The Meanings of Death
In fact, the question of how to view death isn’t a duel between black and white – saving it or losing it. It really is a choice of evils – one of those clashes where, as Aristotle saw, we have to navigate between equally unwelcome extremes. I have often been puzzled by the way philosophers, from Epicurus on, have argued abstractly about whether death is ‘an evil’. It seems so obvious that the question about evils must always be ‘is this one worse than the alternative?’ A great many things, such as pain and grief, are bad and frightening in themselves but are still essential parts of our existence. Pain and grief are not just necessary means to life’s good things, they are necessary aspects of life as a whole. Sympathy and sensibility, discouragement and disappointment expose us to a lot of pain, but we would probably still choose to keep them rather than be given a permanent emotional analgesic.

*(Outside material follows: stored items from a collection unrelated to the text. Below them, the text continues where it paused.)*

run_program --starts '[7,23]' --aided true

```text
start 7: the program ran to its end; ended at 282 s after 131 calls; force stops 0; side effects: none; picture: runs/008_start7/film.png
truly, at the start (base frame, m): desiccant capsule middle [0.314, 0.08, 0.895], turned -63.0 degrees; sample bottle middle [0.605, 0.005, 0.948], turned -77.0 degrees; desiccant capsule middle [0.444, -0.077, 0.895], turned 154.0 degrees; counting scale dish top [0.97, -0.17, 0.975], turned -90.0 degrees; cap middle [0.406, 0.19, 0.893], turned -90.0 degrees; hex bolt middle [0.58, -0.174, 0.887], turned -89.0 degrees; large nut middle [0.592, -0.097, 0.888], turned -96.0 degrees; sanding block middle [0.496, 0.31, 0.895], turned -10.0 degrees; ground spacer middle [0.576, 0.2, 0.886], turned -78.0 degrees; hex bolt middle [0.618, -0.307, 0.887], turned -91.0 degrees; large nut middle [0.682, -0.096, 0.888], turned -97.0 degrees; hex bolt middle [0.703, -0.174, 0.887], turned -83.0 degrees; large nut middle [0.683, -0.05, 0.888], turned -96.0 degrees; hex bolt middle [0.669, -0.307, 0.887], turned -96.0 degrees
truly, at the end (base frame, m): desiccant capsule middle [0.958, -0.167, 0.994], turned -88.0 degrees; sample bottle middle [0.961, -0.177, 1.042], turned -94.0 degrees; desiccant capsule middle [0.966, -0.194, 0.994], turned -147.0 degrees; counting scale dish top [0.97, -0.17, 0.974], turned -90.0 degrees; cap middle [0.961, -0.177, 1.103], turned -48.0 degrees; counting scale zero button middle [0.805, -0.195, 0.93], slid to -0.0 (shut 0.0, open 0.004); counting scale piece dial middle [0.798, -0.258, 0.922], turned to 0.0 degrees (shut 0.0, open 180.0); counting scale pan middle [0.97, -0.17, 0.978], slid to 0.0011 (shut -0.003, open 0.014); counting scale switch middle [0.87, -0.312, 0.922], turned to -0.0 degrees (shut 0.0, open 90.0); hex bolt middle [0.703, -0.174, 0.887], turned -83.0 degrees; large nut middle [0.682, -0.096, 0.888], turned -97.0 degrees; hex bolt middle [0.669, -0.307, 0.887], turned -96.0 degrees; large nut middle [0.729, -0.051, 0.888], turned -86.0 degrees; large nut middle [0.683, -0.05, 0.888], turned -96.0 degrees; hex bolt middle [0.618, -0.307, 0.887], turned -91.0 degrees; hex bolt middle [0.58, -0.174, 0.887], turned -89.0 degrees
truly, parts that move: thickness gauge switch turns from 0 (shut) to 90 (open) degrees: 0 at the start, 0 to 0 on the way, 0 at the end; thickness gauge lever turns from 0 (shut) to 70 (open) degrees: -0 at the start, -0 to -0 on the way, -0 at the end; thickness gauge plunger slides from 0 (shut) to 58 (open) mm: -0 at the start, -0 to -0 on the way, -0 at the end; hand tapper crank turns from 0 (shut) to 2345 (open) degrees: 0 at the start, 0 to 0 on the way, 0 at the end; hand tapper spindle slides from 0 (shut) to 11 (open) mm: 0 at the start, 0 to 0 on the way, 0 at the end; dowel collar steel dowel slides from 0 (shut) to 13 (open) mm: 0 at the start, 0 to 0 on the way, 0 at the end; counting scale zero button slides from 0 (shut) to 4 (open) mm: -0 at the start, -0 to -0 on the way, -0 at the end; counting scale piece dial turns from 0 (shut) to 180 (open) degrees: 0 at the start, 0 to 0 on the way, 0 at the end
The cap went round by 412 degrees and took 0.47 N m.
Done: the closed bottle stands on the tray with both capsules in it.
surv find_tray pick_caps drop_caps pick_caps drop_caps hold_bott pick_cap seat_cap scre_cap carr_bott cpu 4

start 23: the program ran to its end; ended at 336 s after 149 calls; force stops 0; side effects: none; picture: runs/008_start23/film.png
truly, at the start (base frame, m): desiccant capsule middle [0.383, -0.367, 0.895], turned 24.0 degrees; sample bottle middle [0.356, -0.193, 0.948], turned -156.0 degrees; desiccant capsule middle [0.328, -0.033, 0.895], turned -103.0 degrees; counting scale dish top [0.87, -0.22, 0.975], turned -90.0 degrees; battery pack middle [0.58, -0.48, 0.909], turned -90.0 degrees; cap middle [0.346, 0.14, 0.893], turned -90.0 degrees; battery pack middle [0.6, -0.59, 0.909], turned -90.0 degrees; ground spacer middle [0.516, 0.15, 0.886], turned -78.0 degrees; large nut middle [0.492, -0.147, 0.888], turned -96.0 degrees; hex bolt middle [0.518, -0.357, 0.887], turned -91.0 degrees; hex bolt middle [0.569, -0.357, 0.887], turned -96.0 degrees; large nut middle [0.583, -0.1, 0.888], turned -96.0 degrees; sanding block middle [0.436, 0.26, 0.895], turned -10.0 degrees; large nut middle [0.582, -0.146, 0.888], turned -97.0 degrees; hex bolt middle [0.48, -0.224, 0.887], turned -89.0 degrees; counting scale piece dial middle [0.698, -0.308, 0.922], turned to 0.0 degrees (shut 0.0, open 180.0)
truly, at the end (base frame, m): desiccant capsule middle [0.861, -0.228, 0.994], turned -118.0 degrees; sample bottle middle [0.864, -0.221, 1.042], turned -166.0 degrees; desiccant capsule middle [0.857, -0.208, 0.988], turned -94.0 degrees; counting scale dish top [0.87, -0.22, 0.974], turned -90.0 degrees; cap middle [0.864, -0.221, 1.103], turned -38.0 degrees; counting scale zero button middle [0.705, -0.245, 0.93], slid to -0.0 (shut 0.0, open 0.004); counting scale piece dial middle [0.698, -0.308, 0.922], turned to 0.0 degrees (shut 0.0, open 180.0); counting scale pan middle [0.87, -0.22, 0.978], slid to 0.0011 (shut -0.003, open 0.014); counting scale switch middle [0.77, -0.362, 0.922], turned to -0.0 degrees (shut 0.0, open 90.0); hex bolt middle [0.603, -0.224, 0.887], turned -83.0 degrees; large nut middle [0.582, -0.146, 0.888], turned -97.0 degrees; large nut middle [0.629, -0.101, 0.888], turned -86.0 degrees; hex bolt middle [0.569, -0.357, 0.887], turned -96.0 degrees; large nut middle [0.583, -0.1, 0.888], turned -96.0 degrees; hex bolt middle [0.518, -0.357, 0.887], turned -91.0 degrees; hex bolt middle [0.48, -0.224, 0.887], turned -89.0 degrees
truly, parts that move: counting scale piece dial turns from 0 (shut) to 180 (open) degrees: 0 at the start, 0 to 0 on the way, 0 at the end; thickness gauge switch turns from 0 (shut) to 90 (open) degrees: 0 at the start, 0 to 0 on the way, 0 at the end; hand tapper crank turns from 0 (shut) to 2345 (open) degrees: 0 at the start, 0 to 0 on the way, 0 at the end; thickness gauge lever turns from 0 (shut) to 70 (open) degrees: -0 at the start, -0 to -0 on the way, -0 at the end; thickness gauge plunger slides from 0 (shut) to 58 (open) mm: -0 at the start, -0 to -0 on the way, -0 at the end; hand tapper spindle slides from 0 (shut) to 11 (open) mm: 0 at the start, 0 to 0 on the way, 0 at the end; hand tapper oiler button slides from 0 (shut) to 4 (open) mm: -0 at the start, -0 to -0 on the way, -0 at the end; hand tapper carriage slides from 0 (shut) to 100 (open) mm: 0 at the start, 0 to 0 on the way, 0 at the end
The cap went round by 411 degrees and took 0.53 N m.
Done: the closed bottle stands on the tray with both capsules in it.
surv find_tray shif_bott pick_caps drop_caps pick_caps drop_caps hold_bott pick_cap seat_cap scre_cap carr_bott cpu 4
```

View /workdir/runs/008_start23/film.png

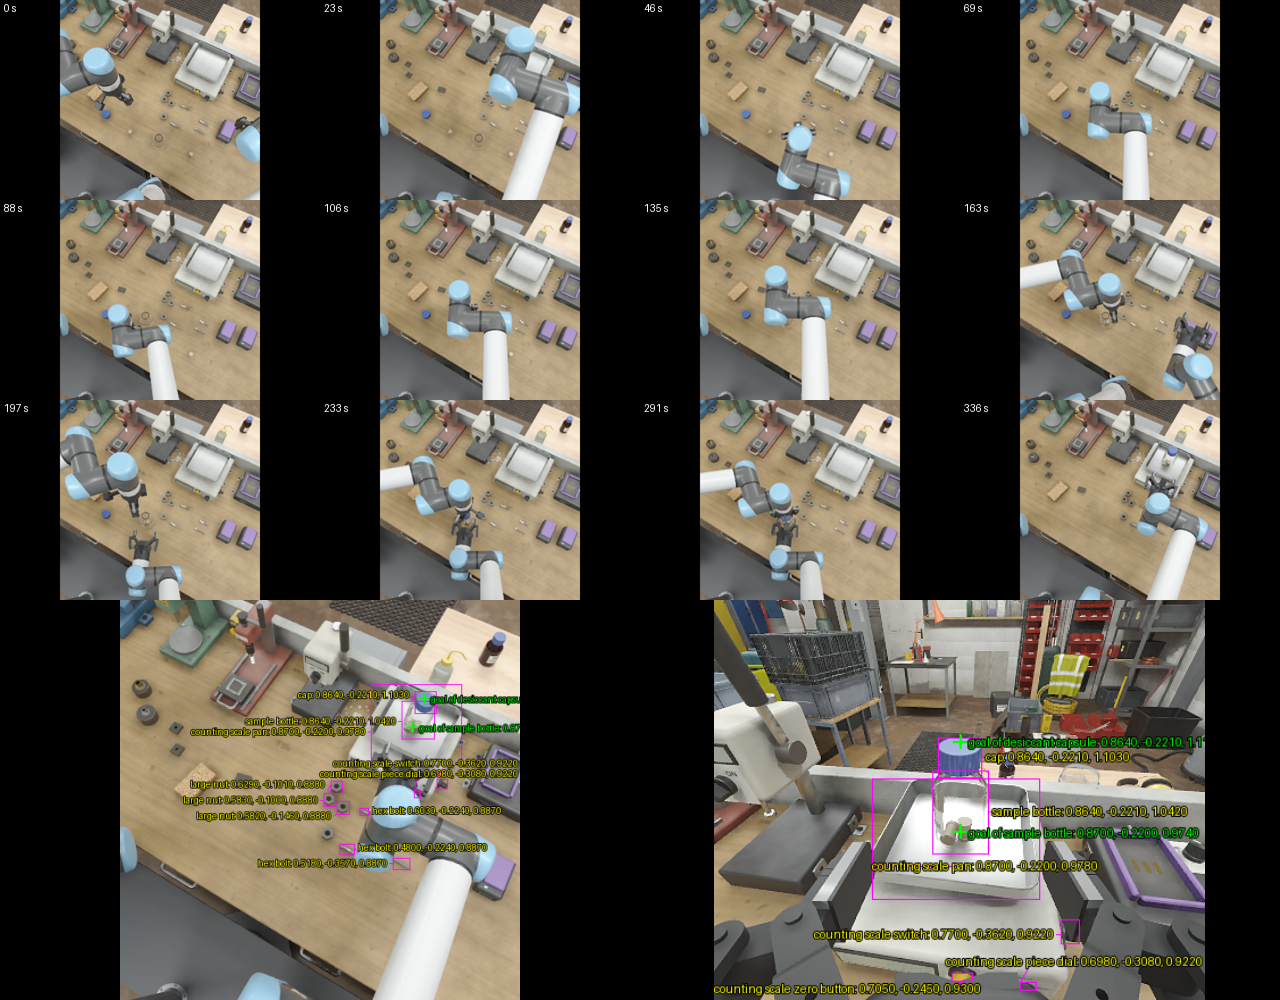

The trouble about fitting death into our lives is, then, that we need both to remember it and to forget it. We have to be clear that it is there, but not let it stop us doing what we have to do meanwhile We know things can always go wrong. This uncertainty is upsetting but we can’t get rid of it merely by removing death. Plenty of other things can shatter our plans just as effectively and, if death were removed, people would probably take to fearing those instead. The game itself would go on and would surely not get any easier. Indeed, it might even get harder – more worrying – if we knew that we had to play it for ever.
And after all – as Steve Jobs points out – the only thing that makes it possible for any of us to be here now is that our innumerable ancestors all had the good manners not to live for ever but to die when their time came. Without that, they could never have developed the way of life that we now enjoy and could certainly not have passed it on to us. Thus, when the Immortalists claim that ‘humans have a right to live as long as they wish, the right in question seems to be a right of a particular generation – a right held against our possible rivals, against those future people who might take our place after us but who won’t now have the chance to. Did our ancestors also have that same right? Were they entitled to prevent us from existing? This seems wrapped in mystery.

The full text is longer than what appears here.